Although the 1881 Globe article doesn't point out the implausibility of a witch being burned at the stake in Cambridge, it does end on a debunking note. The reporter writes:

Here the old man's tale ended, and I looked up and said: "Do you think the ghost of Ann Hopkins stretched these telegraph wires overhead that are making all this weird moaning?" and the old man arose and gazed upon me reproachfully.

Although I like to look at the facts behind a supernatural story, I'm also not a huge fan of debunkers.  I still think there's room for a little mystery and wonder in the world, even in Cambridgeport. Were the parishioners and neighbors really so naive that they would mistake the sound of telegraph wires for ghostly shrieks? That seems unlikely. And what caused the two mysterious fires that burned down the church? Why were there spontaneous flames during two cornerstone ceremonies? Things aren't explained as neatly as the article suggests.
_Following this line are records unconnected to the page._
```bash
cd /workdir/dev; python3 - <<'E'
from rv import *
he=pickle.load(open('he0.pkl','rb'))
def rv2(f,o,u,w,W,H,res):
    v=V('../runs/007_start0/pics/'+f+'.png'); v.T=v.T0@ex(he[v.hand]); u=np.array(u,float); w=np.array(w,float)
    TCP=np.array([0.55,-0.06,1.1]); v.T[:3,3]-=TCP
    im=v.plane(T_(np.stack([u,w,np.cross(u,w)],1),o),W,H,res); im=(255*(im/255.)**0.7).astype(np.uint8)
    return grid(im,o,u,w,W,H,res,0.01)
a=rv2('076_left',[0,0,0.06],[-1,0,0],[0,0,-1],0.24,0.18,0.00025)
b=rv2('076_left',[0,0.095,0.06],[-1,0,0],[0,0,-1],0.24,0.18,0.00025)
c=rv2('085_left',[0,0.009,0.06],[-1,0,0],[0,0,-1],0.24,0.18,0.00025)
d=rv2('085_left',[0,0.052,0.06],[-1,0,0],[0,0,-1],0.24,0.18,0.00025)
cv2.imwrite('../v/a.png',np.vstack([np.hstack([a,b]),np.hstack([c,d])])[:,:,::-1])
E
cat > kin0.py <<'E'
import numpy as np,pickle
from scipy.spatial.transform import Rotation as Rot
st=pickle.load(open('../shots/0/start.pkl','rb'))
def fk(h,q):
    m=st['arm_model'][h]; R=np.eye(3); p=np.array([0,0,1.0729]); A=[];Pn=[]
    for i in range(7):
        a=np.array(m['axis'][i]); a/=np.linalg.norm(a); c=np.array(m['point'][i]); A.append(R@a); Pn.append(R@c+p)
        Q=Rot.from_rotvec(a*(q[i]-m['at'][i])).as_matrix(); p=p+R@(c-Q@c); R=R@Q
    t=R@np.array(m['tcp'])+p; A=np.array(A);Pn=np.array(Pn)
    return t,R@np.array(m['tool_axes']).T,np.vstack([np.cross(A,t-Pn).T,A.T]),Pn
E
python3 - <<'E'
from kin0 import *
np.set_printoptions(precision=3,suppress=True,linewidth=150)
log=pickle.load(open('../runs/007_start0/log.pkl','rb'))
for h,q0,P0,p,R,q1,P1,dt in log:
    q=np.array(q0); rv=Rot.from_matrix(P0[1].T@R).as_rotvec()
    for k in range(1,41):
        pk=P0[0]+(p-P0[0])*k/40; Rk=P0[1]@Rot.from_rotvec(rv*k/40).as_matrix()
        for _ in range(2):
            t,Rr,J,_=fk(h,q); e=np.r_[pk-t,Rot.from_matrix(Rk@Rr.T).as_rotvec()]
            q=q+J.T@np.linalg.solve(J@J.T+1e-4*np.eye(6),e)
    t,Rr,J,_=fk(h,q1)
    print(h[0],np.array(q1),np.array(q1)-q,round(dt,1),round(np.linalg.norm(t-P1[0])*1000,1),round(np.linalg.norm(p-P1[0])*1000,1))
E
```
Even if there is a scientific explanation for everything that occurred, I think this story nicely illustrates New England's ambiguous relationship with witches. On one had, people here know that the people accused of witchcraft weren't really witches. They were just innocent victims of religious mania and gossip. Even in this story it's clear that Ann Hopkins isn't really a witch.

On the other hand, although Hopkins isn't a witch she still successfully places a curse on the spot where she died. In this respect she follows in the footsteps of other accused witches who, although innocent of witchcraft, still manage to work some kind of magic as they die. For example, accused Salem witch Sarah Good cursed Reverend Noyes as she died, saying God would give him blood to drink. Near Plymouth a woman named Aunt Rachel cast a curse with her dying breath, while in Bucksport, Maine an accused witch (or maybe her son) cast a curse on the judge who sentenced her to hang.

Those are just a few of the New England stories where accused witches curse the people who execute them. These tales claim that even though witches aren't real, magic and the supernatural are. It can be found anywhere, even a few blocks from downtown Cambridge.

4 comments:

Unknown said...

The only case of execution by burning at the stake I know of in Massachusetts, perhaps New England, was of Philis, an African-American slave, in 1755.

https://sentinelhillpress.wordpress.com/2015/10/12/october-ganza-day-11-the-executions-of-philis-and-mark-1755/

I wonder if that incident in nearby Charlestown had any influence?

Sue Bursztynski said...

Ooh, I love this blog! American folklore is fascinating...:-)

Well, the curse thing is pretty universal. For example, our bushranger, Ned Kelly, told the judge who sentenced him to death, Redmond Barry, that he would be seeing him soon enough and he died a couple of weeks later. Which probably means that Mr Barry was already sick, but still... I should add that Redmond Barry was a fairly decent man, except to the Kelly family. He started the State Library, among other things(and let people borrow from his personal library meanwhile) and shared his pay with the poor. But you can't keep a good curse down eh? ;-)

Peter Muise said...

Hi Bret! Thanks for the comment. That could be a possible explanation. Certainly a burning would have been notable in a society where criminals were usually hanged. Ugh. So grim! I also think there is a tendency for people to forget the history of their own region. If the Cambridgeport people had read that witches were burned in Europe they may have assumed the same was true of New England. Just speculation, of course!

Peter Muise said...

Hi Sue! Glad you like the blog. Curses are fascinating. Bad things will eventually happen to all of us, so curses always come true somehow... or at least it seems that way.